Yesterday evening, in a ceremony at Harvard University’s Sanders Theater, the Journal of Improbable Research awarded the Ig® Nobel Prizes for 2011. The prizes are awarded for research that “first makes people laugh, and then think”. The awards are generally based on real published research that also has elements of humor or absurdity. The complete list of winners is available at the Journal‘s site; some of my favorites are:
- CHEMISTRY PRIZE: Makoto Imai, Naoki Urushihata, Hideki Tanemura, Yukinobu Tajima, Hideaki Goto, Koichiro Mizoguchi and Junichi Murakami of JAPAN, for determining the ideal density of airborne wasabi (pungent horseradish) to awaken sleeping people in case of a fire or other emergency, and for applying this knowledge to invent the wasabi alarm.

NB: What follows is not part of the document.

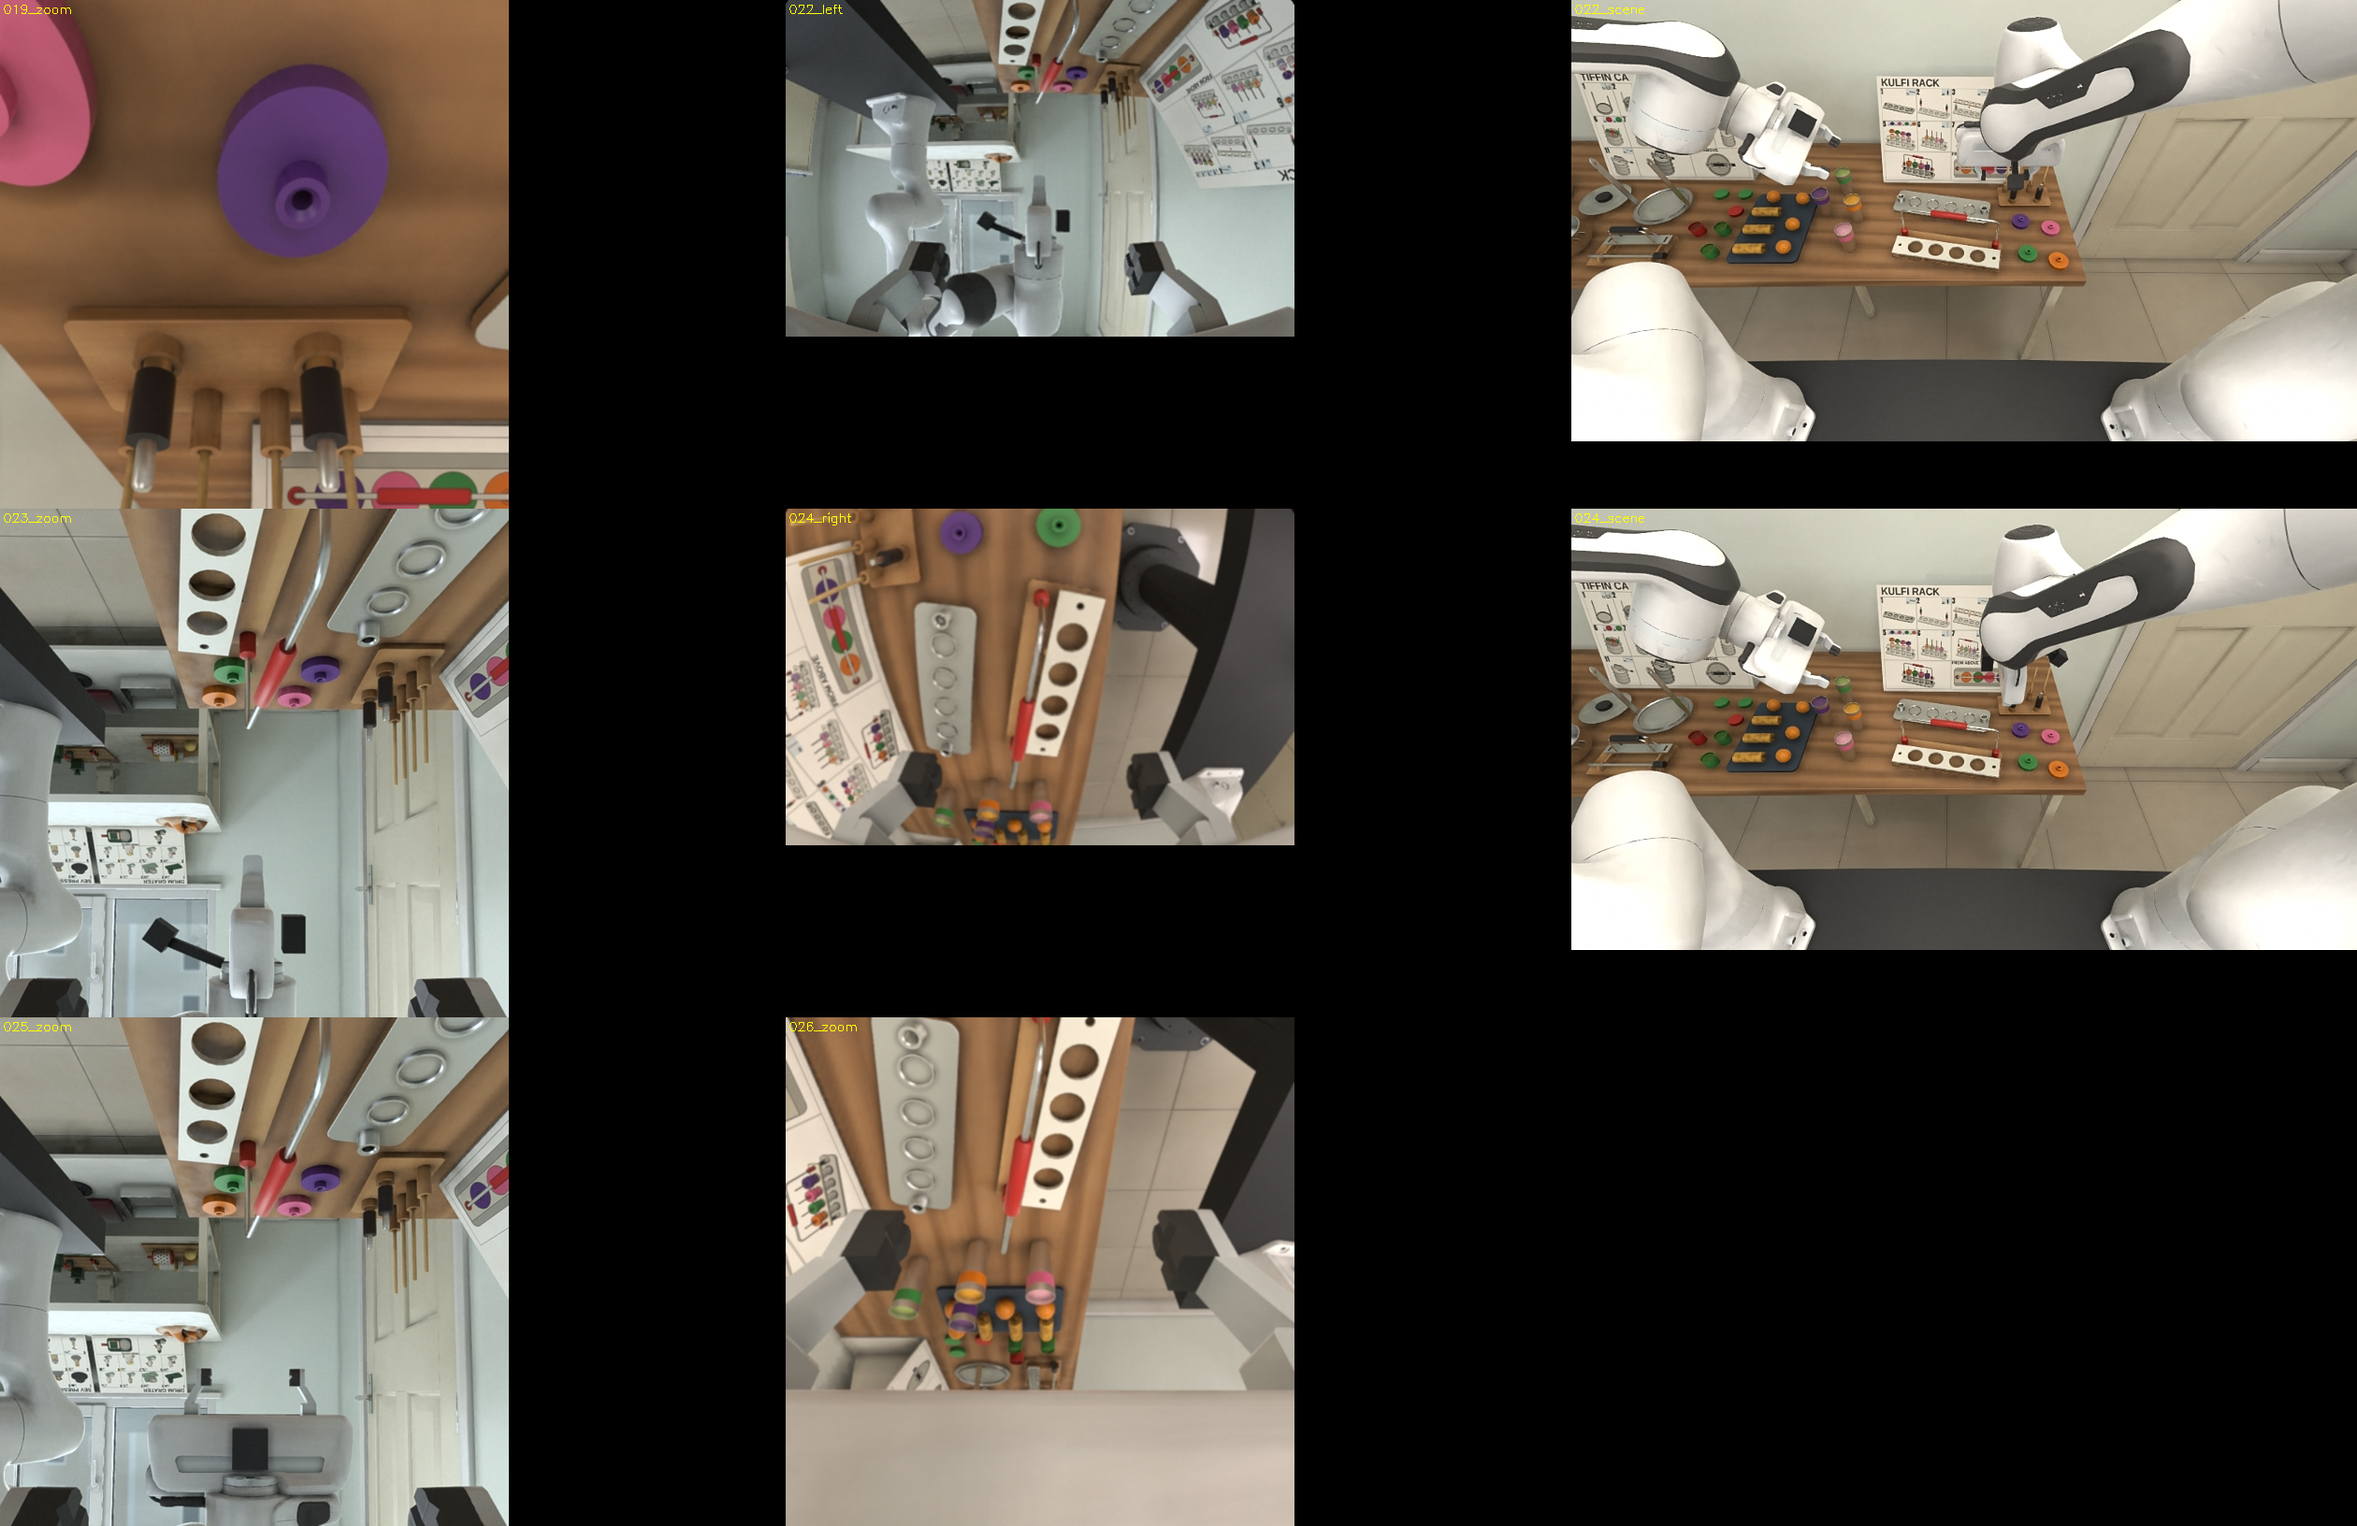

- LITERATURE PRIZE: John Perry of Stanford University, USA, for his Theory of Structured Procrastination, which says: To be a high achiever, always work on something important, using it as a way to avoid doing something that’s even more important.
- BIOLOGY PRIZE: Darryl Gwynne (of CANADA and AUSTRALIA and the UK and the USA) and David Rentz (of AUSTRALIA and the USA) for discovering that a certain kind of beetle mates with a certain kind of Australian beer bottle.

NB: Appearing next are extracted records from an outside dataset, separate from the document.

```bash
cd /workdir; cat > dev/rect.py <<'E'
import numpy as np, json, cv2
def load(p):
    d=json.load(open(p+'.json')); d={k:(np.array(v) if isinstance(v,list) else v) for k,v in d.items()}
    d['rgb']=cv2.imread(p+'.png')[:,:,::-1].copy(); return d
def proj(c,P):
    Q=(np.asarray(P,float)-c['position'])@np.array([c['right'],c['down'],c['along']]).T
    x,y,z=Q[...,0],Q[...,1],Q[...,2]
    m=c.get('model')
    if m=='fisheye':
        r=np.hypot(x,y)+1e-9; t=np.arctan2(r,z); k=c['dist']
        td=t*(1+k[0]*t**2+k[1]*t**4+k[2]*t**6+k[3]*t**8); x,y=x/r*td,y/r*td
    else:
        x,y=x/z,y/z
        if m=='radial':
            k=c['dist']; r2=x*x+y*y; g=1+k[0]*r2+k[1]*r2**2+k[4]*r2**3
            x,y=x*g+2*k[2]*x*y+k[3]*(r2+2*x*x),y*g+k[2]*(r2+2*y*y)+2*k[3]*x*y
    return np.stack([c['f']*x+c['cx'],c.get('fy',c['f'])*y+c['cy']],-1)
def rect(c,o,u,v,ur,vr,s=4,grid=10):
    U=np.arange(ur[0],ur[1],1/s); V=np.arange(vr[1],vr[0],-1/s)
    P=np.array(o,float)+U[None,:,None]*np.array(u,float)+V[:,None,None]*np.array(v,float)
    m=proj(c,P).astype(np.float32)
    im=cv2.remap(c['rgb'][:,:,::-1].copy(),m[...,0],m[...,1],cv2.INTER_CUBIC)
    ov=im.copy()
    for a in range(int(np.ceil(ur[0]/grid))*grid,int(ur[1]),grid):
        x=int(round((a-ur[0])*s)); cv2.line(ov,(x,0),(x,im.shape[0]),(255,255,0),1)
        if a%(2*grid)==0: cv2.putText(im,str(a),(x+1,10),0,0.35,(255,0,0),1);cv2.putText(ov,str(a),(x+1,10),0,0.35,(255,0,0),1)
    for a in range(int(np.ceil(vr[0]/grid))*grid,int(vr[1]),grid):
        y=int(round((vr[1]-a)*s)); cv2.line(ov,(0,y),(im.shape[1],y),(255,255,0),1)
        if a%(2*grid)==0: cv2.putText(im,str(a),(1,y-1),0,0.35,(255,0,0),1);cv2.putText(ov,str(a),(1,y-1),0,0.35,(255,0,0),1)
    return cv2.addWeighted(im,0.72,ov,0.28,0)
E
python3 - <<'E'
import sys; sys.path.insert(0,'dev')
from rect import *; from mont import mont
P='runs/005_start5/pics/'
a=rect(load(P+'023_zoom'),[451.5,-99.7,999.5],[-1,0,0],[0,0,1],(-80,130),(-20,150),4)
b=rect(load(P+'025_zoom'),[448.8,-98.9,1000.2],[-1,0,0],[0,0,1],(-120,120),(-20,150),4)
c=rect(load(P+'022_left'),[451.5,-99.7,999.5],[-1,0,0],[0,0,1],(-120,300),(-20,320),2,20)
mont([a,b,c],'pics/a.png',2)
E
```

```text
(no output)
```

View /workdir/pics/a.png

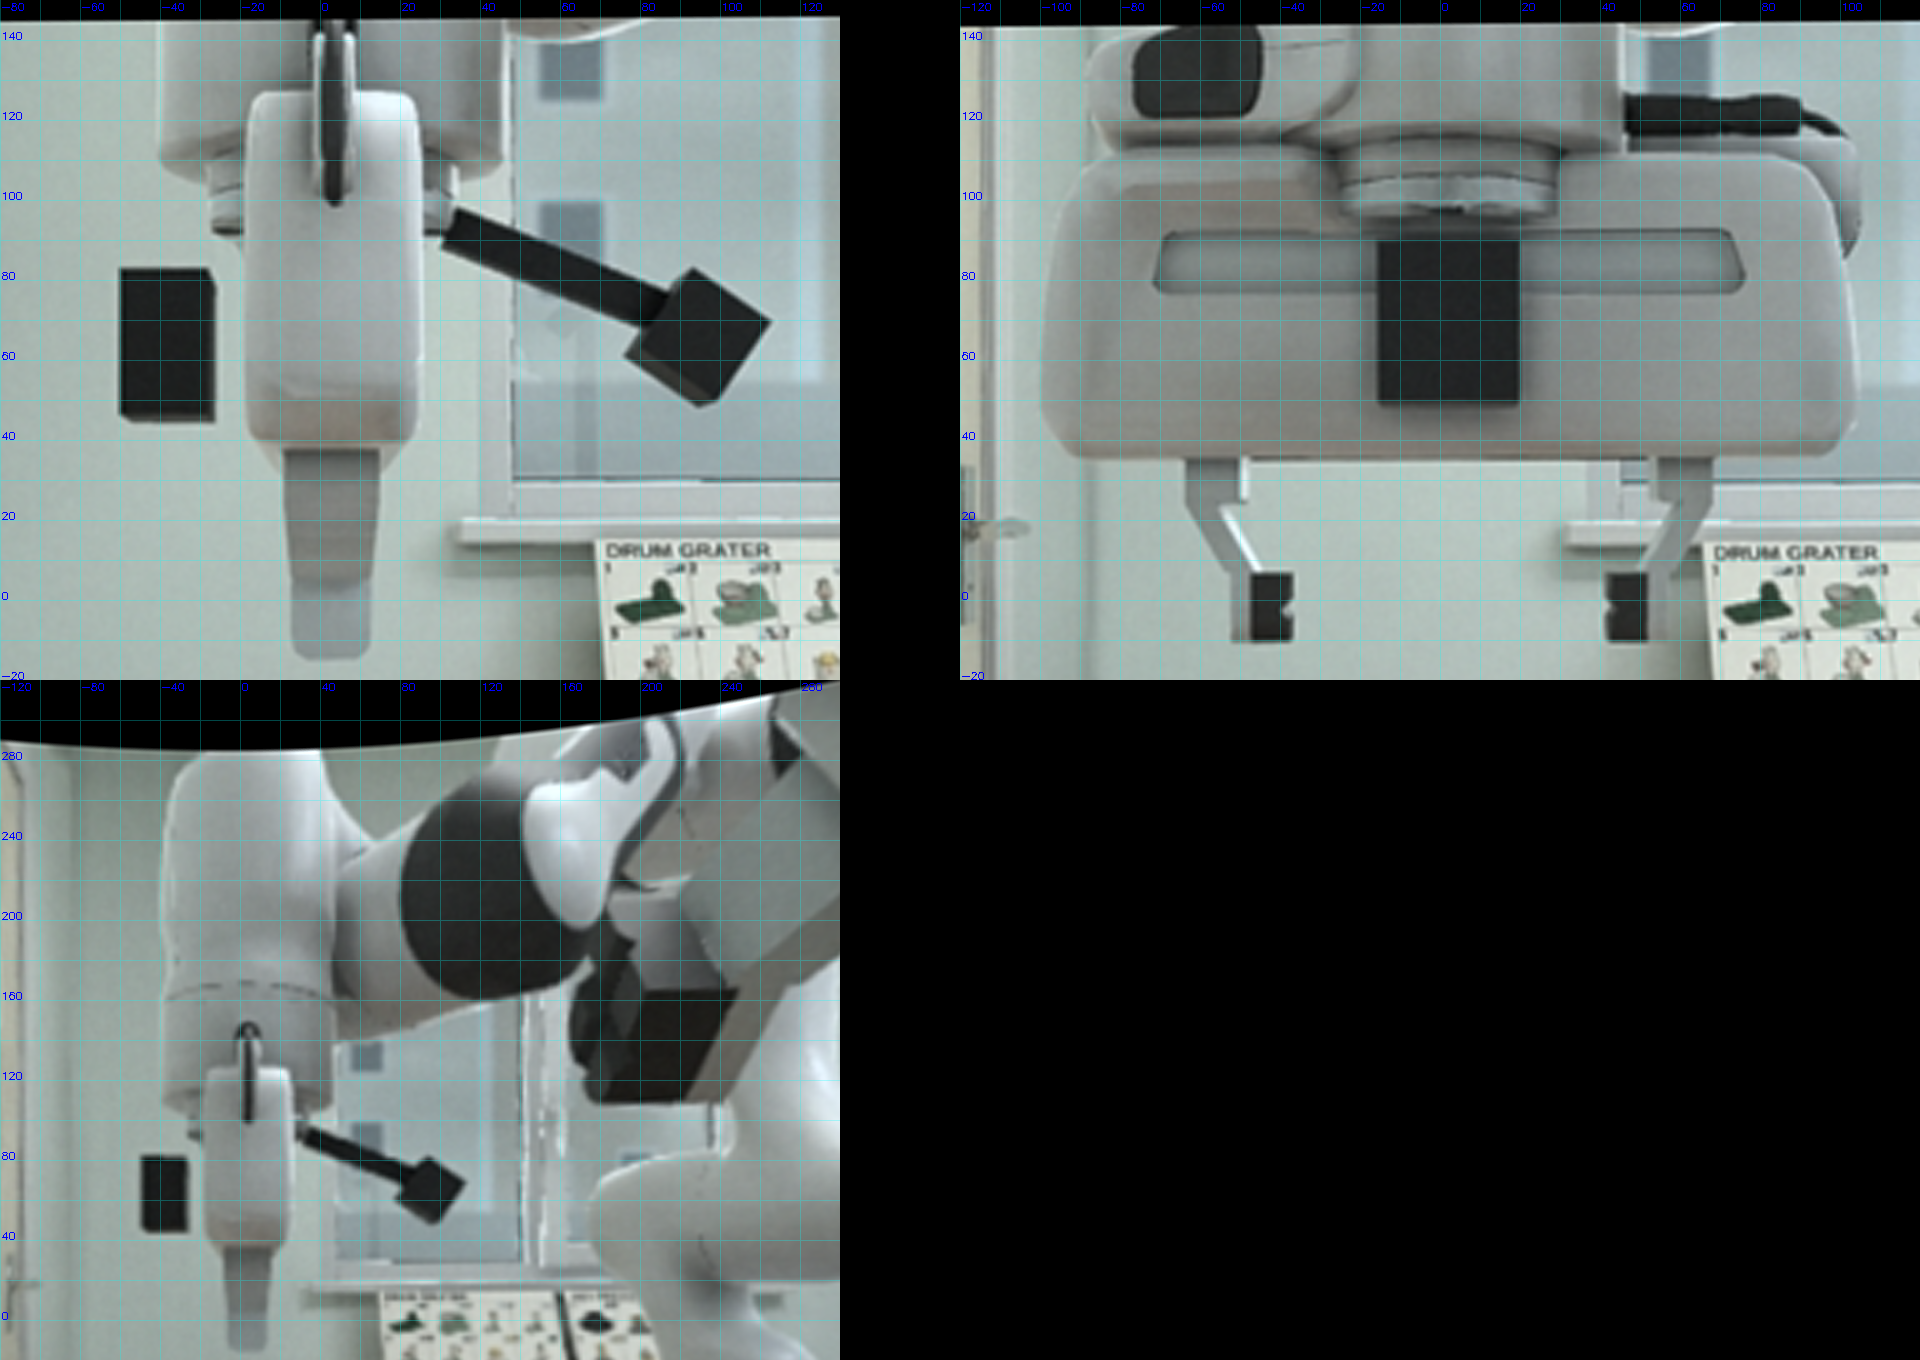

There are two of the awards this year that deserve special mention. The first is the Mathematics Prize, awarded jointly to a group of people who have predicted that the world would end at various times in the past. The award citation was to:
Dorothy Martin of the USA (who predicted the world would end in 1954), Pat Robertson of the USA (who predicted the world would end in 1982), Elizabeth Clare Prophet of the USA (who predicted the world would end in 1990), Lee Jang Rim of KOREA (who predicted the world would end in 1992), Credonia Mwerinde of UGANDA (who predicted the world would end in 1999), and Harold Camping of the USA (who predicted the world would end on September 6, 1994 and later predicted that the world will end on October 21, 2011), for teaching the world to be careful when making mathematical assumptions and calculations.
Finally, the Ig® Nobel Peace Prize was awarded to the mayor of Vilnius, Lithuania, Arturas Zuokas, who decided to discourage wealthy people with expensive cars from parking illegally: he ran over the parked cars with an armored personnel carrier, crushing them (YouTube video).
The list of winners, linked above, also has citations for the research papers. Ars Technica also has an article on this year’s prizes. I’ve written here previously about the Ig® Nobel awards in 2010 and 2009.